QUANDO MTV ERA MTV
A volte ci si chiede come una cosa, col passare del tempo, possa aver subito un cambiamento così radicale. Probabilmente una delle risposte più ovvie è che più passano gli anni, più le tendenze appaiono e scompaiono. Giorni fa mi sono imbattuto in una immagine che mi ha fatto riflettere, era una foto che mostrava i vari programmi che venivano regolarmente trasmessi su Mtv a cavallo tra gli anni '90 e i primi 2000: inutile dire che sono stato invaso dai ricordi.
Erano tutti programmi volgari, sconci, idioti, ma ci divertivano un sacco. Ma ve lo ricordate? Vi ricordate di South Park? Di Beavis and Butthead? Degli idioti ma fenomenali Jackass? Mi viene da piangere a pensarci.
Il fatto è che qui siamo a metà del danno, perchè Mtv nasce come una radio essenzialmente rock, a ribadirlo anche lo slogan "Ladies and gentleman, rock and roll", con lo sfondo di Neil Armstrong che piazza una bandiera di Mtv sulla luna, cosa c'era di più figo?
Giorno dopo giorno venivano trasmessi gruppi come Def Leppard, Motley Crue, Van Halen, concerti dal vivo di Slipknot, Sepultura, AC/DC e tutti gli altri grandi della musica che ti farebbero gasare mettendo giù anche un solo accordo.
Oggi cosa ci tocca? Justin Bieber, Rihanna, Justin Timberlake. E' impressionante vedere come questo canale sia stato corroso dal tempo. Se prima potevamo goderci le avventure di quel fattone di Ozzy Osbourne e della sua famiglia di teppisti, ora la nostra eredità si divide in Jersey Shore e Teen Mom.

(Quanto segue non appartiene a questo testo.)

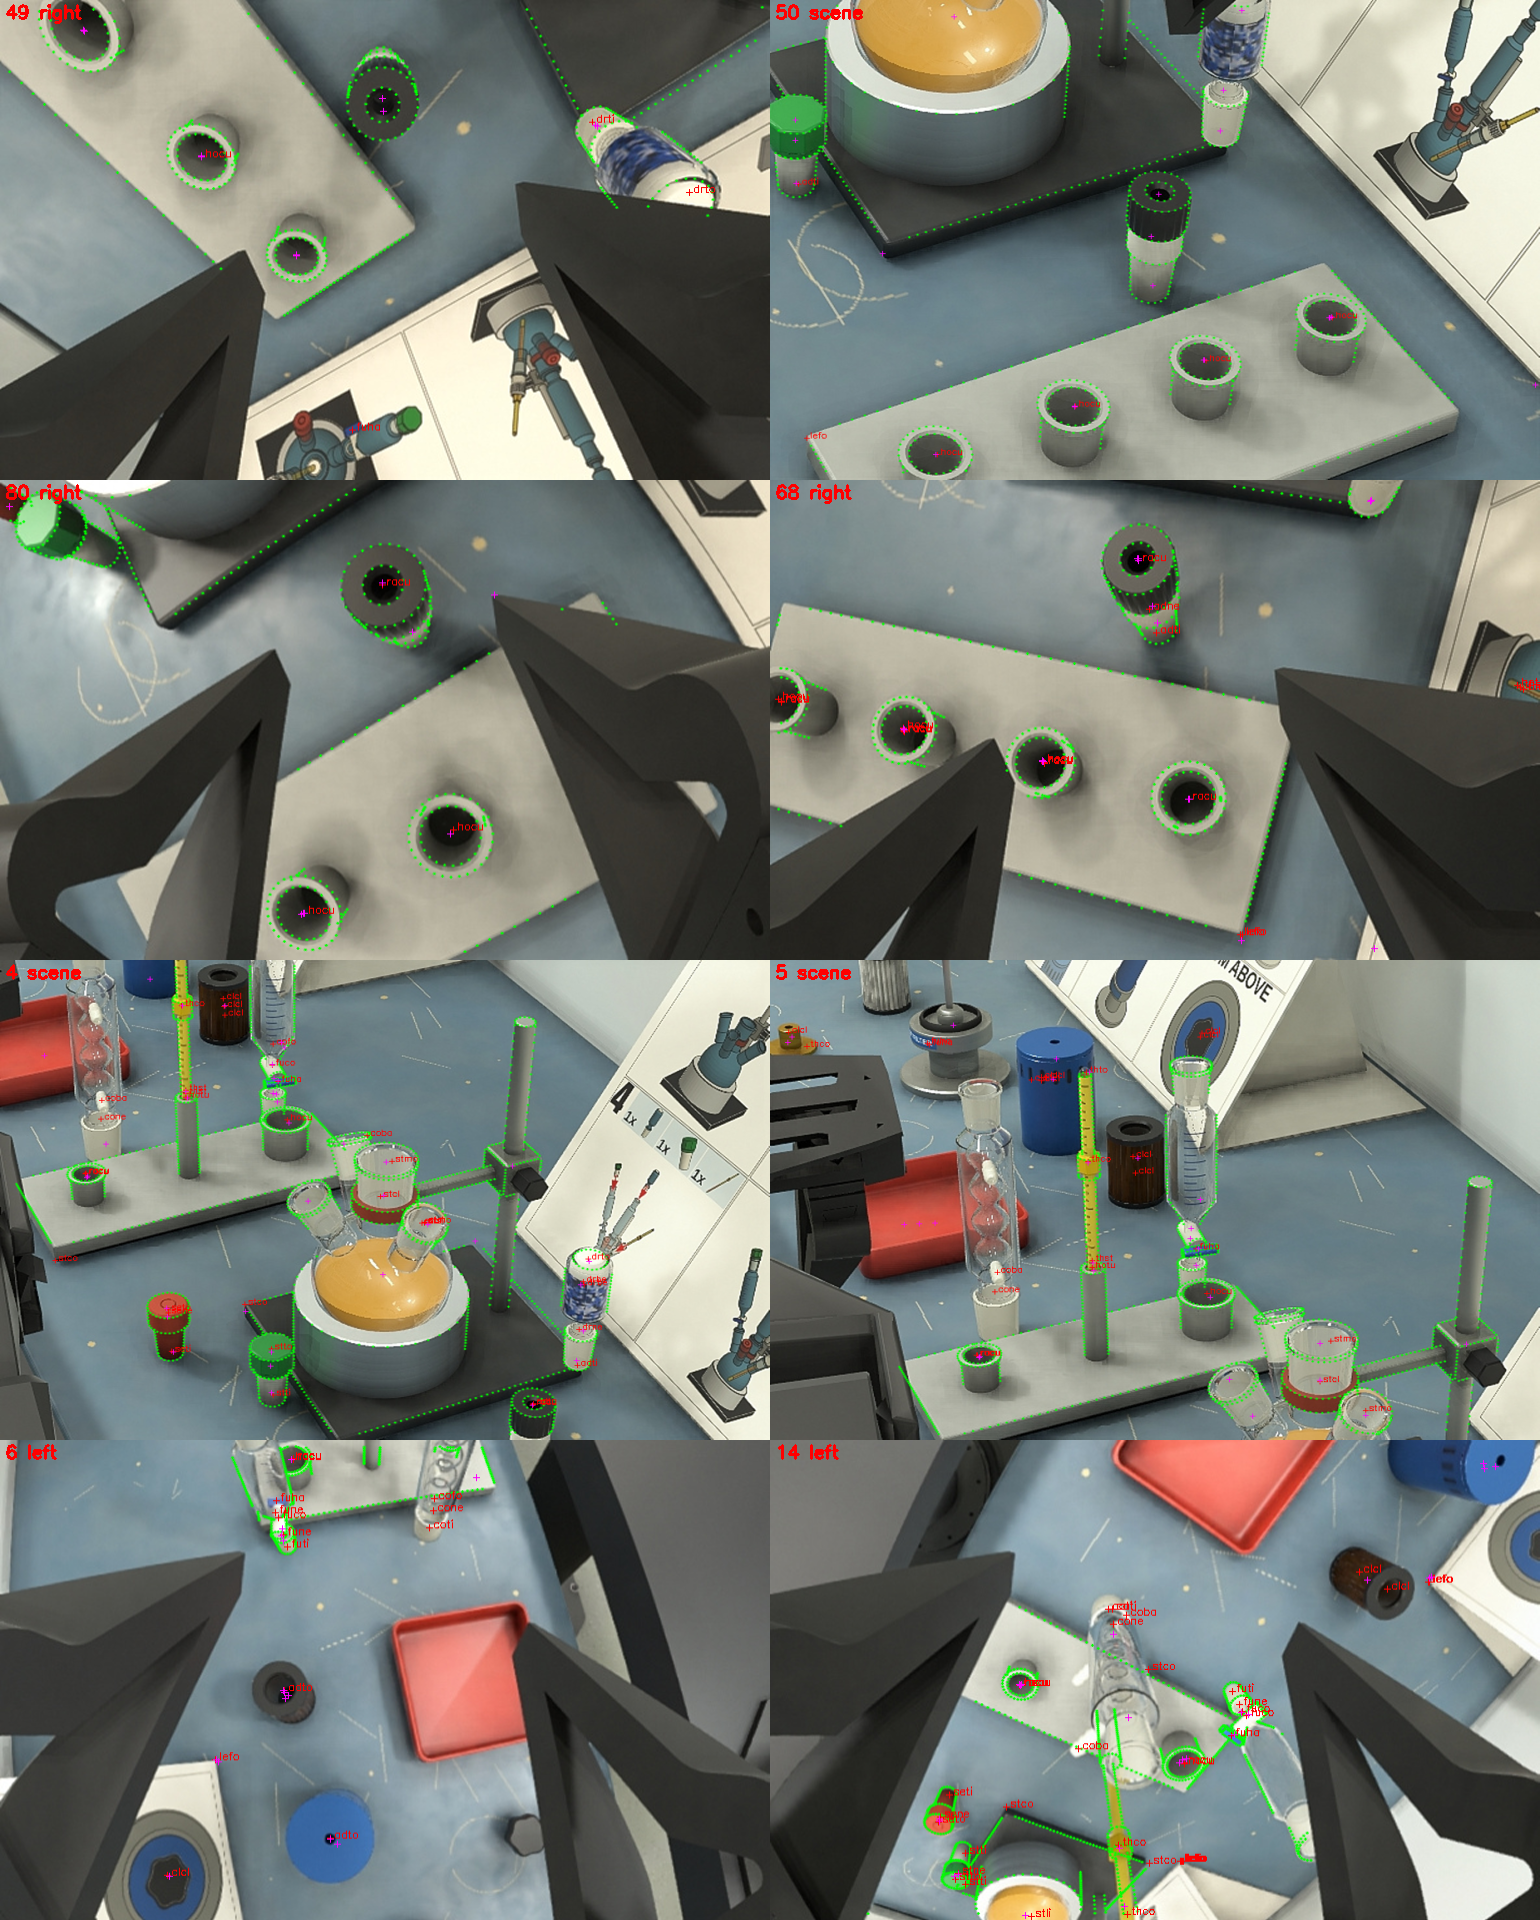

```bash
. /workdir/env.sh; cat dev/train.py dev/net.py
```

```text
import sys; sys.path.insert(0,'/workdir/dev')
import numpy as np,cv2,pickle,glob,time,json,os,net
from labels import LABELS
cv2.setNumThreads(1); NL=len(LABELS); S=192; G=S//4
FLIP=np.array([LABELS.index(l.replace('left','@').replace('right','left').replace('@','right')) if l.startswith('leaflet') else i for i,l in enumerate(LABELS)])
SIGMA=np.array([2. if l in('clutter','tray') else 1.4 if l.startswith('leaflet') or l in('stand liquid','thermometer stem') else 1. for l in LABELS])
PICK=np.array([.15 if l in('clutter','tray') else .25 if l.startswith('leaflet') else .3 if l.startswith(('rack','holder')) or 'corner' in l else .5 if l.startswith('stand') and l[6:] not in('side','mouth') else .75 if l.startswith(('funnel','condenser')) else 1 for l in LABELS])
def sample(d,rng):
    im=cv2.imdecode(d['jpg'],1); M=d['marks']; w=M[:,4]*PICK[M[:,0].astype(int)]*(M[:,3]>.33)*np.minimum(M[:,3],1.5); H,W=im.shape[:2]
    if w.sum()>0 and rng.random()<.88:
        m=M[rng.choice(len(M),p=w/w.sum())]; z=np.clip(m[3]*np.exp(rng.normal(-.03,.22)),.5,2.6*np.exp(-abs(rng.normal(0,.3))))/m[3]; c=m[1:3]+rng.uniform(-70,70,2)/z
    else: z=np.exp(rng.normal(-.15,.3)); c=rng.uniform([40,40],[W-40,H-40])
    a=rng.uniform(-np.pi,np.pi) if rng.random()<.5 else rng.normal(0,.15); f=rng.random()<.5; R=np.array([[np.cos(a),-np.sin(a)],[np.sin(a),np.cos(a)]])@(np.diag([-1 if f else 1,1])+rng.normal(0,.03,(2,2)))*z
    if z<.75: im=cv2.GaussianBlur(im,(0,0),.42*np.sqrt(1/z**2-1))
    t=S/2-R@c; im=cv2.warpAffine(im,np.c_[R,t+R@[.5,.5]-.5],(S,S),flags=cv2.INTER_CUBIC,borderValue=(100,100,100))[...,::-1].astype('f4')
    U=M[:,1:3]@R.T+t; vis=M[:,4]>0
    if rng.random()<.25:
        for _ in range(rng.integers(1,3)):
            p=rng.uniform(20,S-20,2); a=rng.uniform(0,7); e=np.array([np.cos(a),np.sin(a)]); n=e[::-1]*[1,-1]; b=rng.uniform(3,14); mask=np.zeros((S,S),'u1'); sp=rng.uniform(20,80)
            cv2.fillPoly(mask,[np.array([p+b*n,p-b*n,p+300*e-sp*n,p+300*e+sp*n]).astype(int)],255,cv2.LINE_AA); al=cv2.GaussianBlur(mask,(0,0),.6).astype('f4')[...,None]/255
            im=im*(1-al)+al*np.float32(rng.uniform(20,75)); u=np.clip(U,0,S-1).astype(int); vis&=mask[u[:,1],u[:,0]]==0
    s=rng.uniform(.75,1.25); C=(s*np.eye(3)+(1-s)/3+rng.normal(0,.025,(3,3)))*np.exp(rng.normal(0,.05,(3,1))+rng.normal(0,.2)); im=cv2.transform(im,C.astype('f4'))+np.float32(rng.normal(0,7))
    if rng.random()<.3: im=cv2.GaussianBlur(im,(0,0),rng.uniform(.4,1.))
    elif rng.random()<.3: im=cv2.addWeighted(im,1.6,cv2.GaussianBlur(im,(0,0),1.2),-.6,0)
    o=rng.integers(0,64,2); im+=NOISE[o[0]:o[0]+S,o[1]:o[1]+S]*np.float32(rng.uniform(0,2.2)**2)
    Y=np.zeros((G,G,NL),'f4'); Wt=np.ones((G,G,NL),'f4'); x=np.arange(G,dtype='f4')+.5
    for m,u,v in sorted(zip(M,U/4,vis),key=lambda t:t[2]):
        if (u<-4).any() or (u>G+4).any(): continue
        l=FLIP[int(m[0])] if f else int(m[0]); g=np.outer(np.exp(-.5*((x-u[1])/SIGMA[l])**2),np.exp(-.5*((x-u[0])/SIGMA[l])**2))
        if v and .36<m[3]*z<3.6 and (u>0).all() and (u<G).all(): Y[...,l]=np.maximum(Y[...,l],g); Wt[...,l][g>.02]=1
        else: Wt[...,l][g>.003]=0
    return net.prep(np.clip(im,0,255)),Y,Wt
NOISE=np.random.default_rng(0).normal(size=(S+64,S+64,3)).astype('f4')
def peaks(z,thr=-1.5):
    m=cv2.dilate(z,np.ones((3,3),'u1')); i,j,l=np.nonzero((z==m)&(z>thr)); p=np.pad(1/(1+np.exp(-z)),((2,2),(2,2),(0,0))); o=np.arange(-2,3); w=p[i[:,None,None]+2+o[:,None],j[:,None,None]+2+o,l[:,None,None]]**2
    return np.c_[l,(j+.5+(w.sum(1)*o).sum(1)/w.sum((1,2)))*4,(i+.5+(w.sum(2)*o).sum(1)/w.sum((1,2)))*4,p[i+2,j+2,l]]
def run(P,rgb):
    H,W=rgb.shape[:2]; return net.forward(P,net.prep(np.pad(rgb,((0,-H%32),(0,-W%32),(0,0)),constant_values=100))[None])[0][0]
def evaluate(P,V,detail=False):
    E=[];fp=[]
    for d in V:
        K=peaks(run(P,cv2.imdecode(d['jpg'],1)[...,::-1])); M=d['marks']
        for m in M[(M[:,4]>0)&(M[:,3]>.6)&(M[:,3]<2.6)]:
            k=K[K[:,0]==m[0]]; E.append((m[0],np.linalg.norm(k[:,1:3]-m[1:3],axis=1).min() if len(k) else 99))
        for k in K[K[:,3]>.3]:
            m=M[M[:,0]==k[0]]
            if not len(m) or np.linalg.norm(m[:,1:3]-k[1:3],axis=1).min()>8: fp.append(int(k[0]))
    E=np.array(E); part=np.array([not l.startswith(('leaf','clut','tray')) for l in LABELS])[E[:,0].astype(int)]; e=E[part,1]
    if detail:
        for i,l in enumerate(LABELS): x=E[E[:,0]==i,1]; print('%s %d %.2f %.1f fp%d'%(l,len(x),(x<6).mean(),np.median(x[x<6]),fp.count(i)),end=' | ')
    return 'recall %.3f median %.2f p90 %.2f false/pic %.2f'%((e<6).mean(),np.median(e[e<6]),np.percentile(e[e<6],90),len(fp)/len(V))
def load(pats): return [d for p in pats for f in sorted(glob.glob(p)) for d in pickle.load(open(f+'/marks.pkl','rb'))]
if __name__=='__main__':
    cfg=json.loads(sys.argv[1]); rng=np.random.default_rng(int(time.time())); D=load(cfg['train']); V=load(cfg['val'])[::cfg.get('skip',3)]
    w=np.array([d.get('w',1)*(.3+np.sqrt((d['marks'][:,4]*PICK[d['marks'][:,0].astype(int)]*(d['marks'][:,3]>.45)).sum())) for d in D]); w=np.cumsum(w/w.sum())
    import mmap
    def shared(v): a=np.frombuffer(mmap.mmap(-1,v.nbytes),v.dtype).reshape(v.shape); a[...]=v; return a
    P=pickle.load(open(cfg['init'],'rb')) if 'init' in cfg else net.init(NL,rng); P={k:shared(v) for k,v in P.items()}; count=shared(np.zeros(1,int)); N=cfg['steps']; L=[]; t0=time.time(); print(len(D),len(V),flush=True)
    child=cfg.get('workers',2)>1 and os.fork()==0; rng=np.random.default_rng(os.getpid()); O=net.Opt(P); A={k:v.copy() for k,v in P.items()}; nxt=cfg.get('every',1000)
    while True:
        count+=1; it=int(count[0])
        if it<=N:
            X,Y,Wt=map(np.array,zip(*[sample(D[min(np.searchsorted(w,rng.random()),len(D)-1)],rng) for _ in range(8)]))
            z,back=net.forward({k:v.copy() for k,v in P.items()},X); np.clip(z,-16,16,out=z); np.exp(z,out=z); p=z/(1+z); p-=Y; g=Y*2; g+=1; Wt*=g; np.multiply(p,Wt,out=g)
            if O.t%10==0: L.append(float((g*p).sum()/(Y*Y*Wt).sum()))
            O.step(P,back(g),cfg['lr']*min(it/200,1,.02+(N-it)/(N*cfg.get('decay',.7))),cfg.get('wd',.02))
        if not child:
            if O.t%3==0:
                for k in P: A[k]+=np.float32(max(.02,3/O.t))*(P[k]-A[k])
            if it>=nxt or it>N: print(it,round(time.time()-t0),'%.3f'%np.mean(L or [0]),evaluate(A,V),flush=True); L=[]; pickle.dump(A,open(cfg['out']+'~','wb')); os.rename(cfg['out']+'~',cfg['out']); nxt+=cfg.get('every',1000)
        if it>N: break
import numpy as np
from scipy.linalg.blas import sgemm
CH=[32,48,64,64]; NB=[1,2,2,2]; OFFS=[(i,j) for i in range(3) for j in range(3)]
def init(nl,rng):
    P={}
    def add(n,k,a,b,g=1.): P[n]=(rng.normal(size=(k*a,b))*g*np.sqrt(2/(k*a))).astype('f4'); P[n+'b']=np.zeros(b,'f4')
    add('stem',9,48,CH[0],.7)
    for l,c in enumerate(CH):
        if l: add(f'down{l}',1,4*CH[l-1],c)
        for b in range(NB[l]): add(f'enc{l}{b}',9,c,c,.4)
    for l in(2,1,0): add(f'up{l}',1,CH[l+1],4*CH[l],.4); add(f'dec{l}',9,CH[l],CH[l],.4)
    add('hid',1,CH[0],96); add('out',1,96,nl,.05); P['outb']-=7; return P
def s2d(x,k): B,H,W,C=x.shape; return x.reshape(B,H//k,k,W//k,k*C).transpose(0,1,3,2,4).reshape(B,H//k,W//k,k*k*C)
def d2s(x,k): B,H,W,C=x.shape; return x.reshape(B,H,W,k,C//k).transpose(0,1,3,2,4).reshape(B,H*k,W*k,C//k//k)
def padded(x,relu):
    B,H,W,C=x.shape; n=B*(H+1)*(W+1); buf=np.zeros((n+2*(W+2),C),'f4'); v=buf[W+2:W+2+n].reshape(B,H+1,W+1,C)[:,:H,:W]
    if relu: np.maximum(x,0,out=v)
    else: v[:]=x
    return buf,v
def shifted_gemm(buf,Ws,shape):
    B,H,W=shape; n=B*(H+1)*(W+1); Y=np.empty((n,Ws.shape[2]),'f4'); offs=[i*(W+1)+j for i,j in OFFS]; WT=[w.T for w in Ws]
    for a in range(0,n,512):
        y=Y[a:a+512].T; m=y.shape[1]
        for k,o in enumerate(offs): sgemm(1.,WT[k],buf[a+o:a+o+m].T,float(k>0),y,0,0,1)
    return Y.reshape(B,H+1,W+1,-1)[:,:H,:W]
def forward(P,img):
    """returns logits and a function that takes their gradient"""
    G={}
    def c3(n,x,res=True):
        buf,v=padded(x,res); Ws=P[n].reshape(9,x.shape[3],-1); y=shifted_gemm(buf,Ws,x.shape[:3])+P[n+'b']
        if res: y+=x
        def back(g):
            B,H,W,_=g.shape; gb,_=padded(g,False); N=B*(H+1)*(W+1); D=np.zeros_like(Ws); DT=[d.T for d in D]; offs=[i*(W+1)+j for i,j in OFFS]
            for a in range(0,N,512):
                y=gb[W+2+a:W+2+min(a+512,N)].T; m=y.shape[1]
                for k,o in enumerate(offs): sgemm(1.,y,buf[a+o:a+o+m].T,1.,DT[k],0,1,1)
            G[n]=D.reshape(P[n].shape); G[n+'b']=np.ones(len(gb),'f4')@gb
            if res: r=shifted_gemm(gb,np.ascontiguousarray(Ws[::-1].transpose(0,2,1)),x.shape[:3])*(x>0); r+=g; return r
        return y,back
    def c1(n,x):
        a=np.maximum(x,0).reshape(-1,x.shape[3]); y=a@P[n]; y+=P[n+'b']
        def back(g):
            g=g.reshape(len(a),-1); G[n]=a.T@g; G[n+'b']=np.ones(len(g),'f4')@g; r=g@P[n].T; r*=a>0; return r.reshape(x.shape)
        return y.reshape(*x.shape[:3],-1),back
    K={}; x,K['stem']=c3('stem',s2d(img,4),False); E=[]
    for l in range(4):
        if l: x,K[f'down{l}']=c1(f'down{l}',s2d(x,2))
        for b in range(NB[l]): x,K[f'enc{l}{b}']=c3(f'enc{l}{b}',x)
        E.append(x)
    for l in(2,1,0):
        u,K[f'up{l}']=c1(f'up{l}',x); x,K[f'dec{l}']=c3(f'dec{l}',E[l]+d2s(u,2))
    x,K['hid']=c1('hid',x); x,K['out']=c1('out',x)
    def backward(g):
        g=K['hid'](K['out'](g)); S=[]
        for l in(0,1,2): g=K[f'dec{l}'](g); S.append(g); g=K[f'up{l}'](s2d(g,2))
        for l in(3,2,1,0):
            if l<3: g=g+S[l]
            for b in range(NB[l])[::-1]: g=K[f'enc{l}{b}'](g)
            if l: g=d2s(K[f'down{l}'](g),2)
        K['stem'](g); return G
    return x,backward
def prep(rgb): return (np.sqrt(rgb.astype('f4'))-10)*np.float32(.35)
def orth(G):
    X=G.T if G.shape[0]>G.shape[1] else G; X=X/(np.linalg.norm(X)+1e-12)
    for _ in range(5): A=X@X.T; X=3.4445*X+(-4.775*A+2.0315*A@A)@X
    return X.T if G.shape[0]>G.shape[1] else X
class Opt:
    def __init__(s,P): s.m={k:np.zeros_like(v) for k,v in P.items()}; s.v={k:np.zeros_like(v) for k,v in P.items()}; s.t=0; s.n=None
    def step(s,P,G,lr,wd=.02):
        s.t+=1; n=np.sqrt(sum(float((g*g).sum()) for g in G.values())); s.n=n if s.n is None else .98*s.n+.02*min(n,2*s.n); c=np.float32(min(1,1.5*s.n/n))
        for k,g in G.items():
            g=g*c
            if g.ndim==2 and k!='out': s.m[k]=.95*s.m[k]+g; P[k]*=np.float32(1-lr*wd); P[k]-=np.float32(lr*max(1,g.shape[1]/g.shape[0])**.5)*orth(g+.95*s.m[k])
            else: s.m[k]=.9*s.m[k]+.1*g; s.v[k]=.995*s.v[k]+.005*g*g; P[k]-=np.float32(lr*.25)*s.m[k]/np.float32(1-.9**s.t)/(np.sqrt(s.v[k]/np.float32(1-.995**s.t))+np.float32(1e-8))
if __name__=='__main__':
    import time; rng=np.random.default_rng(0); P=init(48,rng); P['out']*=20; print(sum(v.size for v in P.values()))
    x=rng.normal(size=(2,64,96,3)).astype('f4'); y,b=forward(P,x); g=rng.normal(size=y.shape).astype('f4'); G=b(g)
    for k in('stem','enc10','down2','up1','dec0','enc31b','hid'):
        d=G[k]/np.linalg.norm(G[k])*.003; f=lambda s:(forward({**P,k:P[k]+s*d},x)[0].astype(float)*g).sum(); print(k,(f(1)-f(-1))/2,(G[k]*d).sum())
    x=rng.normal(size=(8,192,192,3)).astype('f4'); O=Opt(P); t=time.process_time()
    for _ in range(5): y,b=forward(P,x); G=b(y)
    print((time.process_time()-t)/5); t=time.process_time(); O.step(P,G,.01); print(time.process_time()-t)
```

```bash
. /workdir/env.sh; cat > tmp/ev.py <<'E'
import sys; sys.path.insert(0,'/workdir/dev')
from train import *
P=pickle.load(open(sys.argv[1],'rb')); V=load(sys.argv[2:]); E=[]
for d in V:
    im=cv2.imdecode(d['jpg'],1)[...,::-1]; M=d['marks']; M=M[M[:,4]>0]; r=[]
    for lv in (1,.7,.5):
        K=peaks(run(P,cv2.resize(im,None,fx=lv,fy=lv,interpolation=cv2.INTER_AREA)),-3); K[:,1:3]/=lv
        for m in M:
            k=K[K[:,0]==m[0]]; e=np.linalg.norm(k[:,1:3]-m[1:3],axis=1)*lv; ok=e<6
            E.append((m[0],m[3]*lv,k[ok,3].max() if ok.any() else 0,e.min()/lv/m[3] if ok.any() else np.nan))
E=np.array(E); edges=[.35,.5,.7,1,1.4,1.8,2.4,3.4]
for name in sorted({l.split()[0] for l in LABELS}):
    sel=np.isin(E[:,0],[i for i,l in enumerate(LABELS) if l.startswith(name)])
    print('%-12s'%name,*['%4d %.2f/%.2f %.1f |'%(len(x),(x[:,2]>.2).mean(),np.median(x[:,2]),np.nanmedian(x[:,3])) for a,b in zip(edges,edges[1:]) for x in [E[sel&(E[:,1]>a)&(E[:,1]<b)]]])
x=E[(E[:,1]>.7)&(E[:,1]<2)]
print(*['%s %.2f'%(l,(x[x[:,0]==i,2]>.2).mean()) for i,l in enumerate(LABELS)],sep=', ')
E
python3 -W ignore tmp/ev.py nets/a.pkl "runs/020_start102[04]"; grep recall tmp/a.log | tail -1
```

Da quanto si può evincere, Mtv era una emittente selvaggia, non si faceva scrupoli a pubblicare roba volgare o esplicita. Probabilmente parte del suo declino è dovuto al fatto che ha nel tempo ricevuto diverse minacce di chiusura dai superiori per svariati motivi, come riferimenti satanici o a droga, sesso e armi nei videoclip musicali, costringendo l'emittente a censurare gran parte del materiale rilasciato.
Una grande protesta fu fatta (sempre dai superiori) anche sulla questione razziale, incolpando Mtv di non trasmettere artisti di colore e accusandola naturalmente di razzismo. In seguito questa barriera venne abbattuta con l'inserimento di Michael Jackson ed altri artisti nella playlist del canale. Mtv sulla questione si è sempre difesa, sottolineando che è nato come canale rock, e quindi all'epoca non giravano molti artisti di colore che suonassero il genere.
Con la diffusione del Rap e di conseguenza altri generi più moderni, oggi Music Television è quello che è.
Che dire, Mtv rimarrà comunque nei cuori dei più nostalgici, quelli che passavano le giornate sintonizzati su uno dei migliori canali di intrattenimento a sfondo musicale, e sicuramente lo ricorderemo come tale. Qui è tutto. Un abbraccio.